Les pertes et les déficits dans le secteur de l’électricité deviennent de plus en plus importants. Aucune réforme ne tient la route.

La BDL pallie implicitement la déficience des politiques de soutien et de stimulation.

Cette situation donne une illusion de normalité alors que les effets des déficits gangrènent lentement mais sûrement les montages de circonstance.

Mais là aussi, le surplus des comptes extérieurs et les liquidités abondantes réussissent à camoufler les déficits et à couvrir les problèmes. Une autre fuite en avant est ainsi de nouveau engagée, reportant de ce fait les réformes structurelles nécessaires et escamotant les véritables déséquilibres.

Puisque cela marche, pourquoi changer ?

La dette en LL ou en USD augmente constamment, la machine fonctionne à plein tube, avec des taux de rendement intéressants et qualifiés de « sûrs » parce que souverains. Cela fait l’affaire à la fois des banques, des épargnants, des consommateurs, des finances publiques, mais certainement pas des investisseurs, découragés par un environnement de rente, par des services publics devenus défaillants et une administration sclérosée.

Déni et irresponsabilité

Le déficit de la balance des paiements en 2011, dû au conflit syrien, constitue un tournant. La pompe extérieure arrête progressivement de financer ce cercle vicieux.

De 2011 à 2020, le pays tient de façon fragile mais avec des apparences de normalité – malgré l’énormité du déficit extérieur – par des artifices et une couverture des comptes et par l’utilisation des réserves cumulées. La tension politique et les attitudes populistes contribuent à aggraver la situation et à amplifier les déficits.

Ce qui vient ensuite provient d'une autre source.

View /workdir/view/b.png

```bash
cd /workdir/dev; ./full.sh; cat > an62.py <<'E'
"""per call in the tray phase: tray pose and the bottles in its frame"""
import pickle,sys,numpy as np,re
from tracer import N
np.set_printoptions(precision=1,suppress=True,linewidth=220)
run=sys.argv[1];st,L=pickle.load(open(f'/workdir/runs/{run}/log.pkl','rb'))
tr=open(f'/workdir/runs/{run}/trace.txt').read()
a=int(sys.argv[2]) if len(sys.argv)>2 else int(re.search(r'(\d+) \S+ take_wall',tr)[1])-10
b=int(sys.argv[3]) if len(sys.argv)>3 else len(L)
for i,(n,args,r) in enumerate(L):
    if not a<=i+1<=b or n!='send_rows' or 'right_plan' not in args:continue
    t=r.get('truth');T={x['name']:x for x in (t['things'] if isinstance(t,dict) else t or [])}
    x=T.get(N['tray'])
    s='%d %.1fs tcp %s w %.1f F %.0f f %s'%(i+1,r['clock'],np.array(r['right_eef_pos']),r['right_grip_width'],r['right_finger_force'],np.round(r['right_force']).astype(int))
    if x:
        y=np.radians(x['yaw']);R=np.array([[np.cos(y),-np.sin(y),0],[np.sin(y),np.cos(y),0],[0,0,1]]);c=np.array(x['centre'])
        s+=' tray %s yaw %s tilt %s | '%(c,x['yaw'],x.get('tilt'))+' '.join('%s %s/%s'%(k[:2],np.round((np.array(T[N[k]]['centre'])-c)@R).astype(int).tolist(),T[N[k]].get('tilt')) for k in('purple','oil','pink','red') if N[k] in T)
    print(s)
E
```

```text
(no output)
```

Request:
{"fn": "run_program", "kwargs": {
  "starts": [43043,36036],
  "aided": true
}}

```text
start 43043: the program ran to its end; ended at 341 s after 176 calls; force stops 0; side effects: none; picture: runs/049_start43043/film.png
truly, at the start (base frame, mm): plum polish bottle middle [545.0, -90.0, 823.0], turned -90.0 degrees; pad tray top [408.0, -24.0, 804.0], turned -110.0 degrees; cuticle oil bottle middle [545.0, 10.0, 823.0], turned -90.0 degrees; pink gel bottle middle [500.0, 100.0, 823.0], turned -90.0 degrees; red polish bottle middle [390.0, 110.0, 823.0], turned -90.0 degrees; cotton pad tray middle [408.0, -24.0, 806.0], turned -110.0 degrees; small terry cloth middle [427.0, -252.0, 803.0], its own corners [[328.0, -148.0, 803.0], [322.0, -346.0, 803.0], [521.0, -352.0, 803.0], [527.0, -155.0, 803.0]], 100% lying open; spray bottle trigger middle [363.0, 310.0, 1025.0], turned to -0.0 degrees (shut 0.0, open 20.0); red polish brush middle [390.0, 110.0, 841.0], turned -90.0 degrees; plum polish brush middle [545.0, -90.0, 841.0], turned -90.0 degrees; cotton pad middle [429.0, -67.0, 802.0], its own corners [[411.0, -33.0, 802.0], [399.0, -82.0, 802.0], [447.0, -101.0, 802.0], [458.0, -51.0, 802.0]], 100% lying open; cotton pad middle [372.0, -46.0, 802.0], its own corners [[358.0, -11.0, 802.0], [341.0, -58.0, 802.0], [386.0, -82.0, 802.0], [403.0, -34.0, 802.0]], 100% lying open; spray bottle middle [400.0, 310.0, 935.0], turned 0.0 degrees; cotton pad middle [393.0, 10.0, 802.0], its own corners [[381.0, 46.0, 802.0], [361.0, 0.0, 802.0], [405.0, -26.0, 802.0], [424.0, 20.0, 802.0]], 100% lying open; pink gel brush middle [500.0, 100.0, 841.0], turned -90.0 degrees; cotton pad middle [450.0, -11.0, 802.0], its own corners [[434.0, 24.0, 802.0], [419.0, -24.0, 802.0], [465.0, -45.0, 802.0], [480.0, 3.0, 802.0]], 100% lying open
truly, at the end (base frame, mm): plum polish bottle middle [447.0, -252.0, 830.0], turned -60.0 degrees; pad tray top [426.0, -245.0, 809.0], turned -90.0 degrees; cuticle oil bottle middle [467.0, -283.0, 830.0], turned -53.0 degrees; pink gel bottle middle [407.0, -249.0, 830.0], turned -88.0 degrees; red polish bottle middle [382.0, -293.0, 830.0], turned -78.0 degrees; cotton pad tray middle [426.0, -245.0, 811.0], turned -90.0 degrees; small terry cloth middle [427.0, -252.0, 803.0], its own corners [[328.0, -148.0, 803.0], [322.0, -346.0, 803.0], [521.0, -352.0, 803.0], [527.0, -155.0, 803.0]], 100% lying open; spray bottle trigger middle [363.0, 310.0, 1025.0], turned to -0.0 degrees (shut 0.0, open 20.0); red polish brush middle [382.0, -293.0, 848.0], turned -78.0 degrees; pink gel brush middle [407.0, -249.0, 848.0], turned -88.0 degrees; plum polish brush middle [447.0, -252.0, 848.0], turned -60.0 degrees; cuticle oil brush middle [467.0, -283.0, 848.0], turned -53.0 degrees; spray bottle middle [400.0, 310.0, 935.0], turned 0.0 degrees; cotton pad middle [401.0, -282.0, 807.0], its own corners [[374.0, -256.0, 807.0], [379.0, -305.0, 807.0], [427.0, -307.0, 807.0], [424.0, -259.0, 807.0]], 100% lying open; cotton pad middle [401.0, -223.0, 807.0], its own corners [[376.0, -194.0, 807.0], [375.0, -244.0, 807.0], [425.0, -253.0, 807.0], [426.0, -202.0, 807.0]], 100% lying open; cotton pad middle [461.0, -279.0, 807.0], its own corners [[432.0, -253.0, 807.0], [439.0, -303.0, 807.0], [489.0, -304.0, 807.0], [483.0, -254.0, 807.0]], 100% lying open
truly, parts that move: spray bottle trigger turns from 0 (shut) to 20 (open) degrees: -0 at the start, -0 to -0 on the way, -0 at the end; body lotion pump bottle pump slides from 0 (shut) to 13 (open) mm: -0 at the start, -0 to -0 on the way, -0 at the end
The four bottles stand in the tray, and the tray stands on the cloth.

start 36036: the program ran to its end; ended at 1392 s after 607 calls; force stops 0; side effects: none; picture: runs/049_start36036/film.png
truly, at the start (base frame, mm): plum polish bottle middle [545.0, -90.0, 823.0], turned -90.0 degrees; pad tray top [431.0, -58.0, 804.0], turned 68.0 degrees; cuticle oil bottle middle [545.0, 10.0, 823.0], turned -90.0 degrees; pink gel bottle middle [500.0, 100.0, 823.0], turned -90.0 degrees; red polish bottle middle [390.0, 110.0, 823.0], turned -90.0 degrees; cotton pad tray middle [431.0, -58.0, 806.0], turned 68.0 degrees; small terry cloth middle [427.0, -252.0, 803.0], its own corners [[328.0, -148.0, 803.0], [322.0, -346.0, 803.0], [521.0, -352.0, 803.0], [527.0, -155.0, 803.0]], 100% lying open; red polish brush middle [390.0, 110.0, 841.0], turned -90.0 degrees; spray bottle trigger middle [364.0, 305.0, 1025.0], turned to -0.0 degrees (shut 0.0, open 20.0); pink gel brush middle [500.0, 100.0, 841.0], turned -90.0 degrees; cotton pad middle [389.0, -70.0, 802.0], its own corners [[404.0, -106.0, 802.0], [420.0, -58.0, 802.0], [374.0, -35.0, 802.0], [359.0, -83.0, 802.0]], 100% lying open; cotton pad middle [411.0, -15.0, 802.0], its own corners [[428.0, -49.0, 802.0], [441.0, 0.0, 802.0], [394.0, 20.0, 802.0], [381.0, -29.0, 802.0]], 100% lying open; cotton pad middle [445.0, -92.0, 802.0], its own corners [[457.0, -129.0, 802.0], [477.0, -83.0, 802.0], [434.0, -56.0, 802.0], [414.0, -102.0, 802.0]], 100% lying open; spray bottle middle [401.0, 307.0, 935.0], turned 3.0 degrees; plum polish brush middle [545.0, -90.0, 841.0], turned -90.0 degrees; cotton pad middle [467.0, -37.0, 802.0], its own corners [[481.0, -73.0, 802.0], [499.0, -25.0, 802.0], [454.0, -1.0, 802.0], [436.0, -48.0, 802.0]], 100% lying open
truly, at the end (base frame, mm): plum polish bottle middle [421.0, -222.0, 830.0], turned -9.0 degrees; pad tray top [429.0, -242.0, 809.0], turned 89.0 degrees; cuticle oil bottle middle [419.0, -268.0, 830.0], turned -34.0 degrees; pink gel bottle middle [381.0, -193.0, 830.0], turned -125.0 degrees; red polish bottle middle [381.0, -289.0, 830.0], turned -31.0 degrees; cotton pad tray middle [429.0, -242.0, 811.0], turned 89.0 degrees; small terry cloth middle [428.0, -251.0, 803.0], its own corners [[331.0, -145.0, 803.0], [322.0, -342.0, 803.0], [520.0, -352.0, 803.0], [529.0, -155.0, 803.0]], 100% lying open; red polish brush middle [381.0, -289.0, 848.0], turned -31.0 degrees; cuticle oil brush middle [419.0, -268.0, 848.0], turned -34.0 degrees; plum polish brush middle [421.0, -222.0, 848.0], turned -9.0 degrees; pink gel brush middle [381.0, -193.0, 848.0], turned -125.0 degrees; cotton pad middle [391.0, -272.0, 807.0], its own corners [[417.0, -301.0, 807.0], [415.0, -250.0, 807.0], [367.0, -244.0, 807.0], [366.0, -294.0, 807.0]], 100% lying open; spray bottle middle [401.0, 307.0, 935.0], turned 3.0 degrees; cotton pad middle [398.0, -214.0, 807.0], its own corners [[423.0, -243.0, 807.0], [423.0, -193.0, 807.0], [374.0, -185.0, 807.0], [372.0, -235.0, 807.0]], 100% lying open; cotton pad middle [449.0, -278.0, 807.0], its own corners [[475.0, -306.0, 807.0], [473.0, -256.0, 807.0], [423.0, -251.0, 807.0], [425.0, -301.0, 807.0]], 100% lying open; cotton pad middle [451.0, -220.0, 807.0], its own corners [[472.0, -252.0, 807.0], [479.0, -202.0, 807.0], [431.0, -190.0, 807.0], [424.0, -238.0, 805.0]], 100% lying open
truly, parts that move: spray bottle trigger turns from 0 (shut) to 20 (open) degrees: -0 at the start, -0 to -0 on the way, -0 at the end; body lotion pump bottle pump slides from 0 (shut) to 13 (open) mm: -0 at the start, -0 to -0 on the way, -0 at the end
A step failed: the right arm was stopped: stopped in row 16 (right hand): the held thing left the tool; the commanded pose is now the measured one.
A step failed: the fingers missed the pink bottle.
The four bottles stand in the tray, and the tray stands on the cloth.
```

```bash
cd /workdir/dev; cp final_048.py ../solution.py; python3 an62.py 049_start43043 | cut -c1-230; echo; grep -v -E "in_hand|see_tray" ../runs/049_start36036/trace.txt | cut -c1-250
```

Le report de la solution est le consensus politique par excellence.

On savait, on expliquait, on trouvait des justifications pour acheter du temps. On élaborait des projets (toujours sous études), des solutions (toujours virtuelles), on votait des lois (beaucoup attendant toujours les décrets d’application). On parlait de réformes sans jamais les mettre en œuvre.

La conférence tenue à Paris en 2018 (CEDRE) devait être un tournant, elle restera sans résultat. Ni réformes ni financement – un gâchis.

Aucun plan d’ensemble n’est élaboré. Les gouvernements de coalition sont un compromis de rapport de force véhiculant des intérêts contradictoires, mais certainement pas l’intérêt public.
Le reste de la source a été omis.